Anti-HIV Molecule May Lead to Vaccine and Long-Acting Treatment
Anew molecule effectively blocked a simian version of HIV from attaching to immune cells, and may work as both a long-acting treatment and a vaccine for HIV in humans, The New York Times reports. Publishing their findings in the journal Nature, researchers injected a new genetic therapy into four monkeys infected with SIV (HIV’s simian cousin). Then they exposed the animals to SIV six times in increasing doses over a 34-week period, doing the same with four untreated, SIV-positive control monkeys.
HIV—or SIV, in the case of primates—makes initial contact with a CD4 immune cell by latching onto the CD4 receptor on the cell’s surface. This in turn exposes the CCR5 receptor, which the virus latches onto before ultimately infecting the cell. (HIV may latch onto the CXCR4 receptor rather than the CCR5, but that tends to occur later in the course of someone’s infection.)

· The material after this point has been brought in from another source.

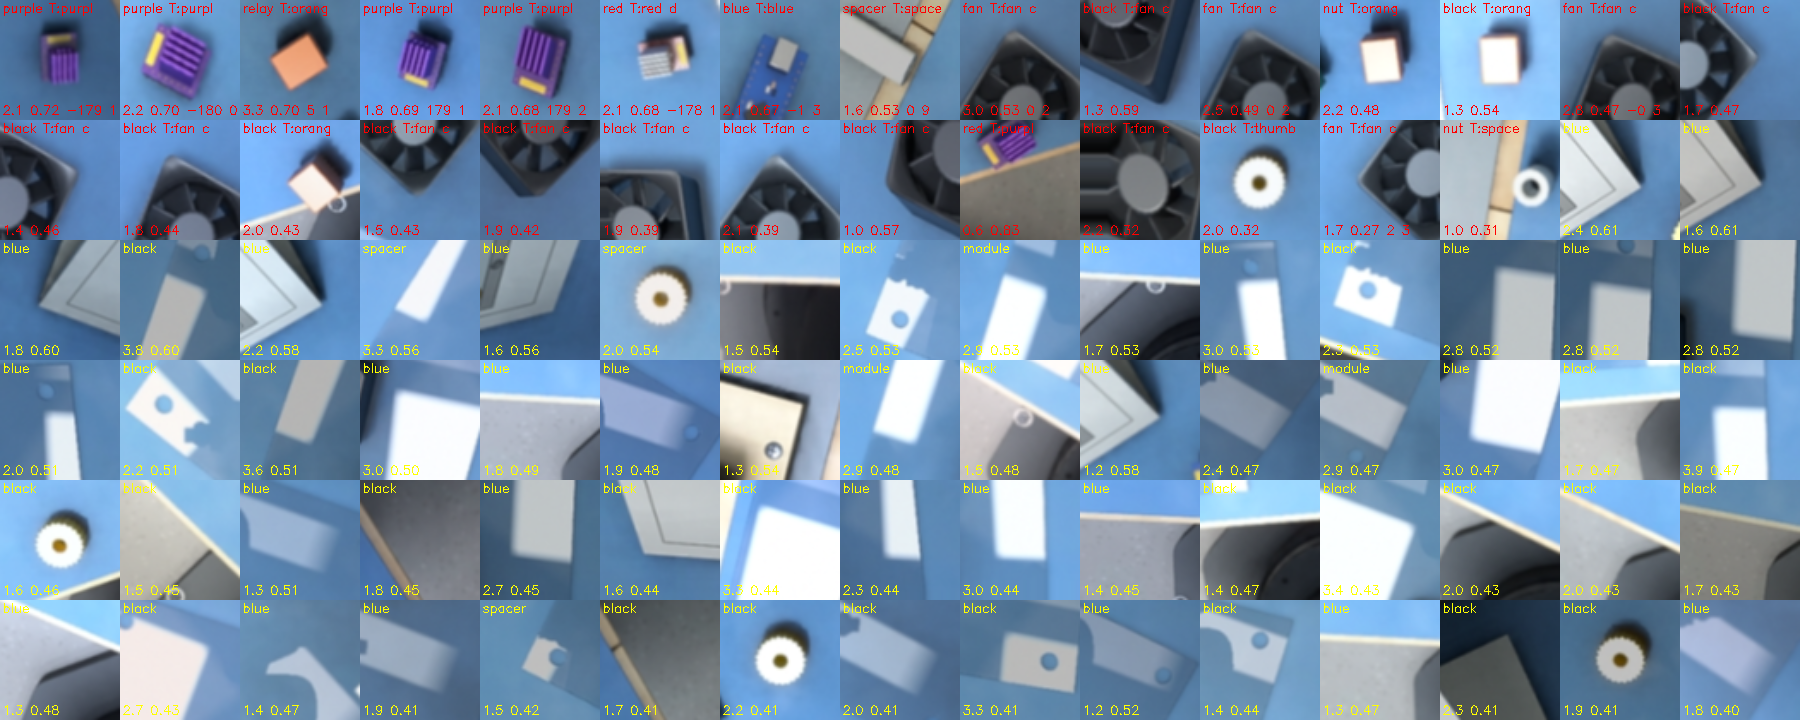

To develop the therapy, the researchers took a molecule with antibody-like properties that latches onto the CD4 receptor and connected it with a short protein fragment that attaches to the adjacent CCR5 receptor. Next, they fashioned genetic instructions for the manufacture of this fused molecule, which they named eCD4-lg, and put that code into a benign virus that was designed to integrate the instructions into human cells. The idea is to get the human body to produce the SIV-fighting molecule indefinitely. The molecule is meant to work by attaching to the CD4 and CCR5 receptors in a claw-like shape, thus blocking the virus from connecting to the immune cell, thwarting its attempts at infection from the first step.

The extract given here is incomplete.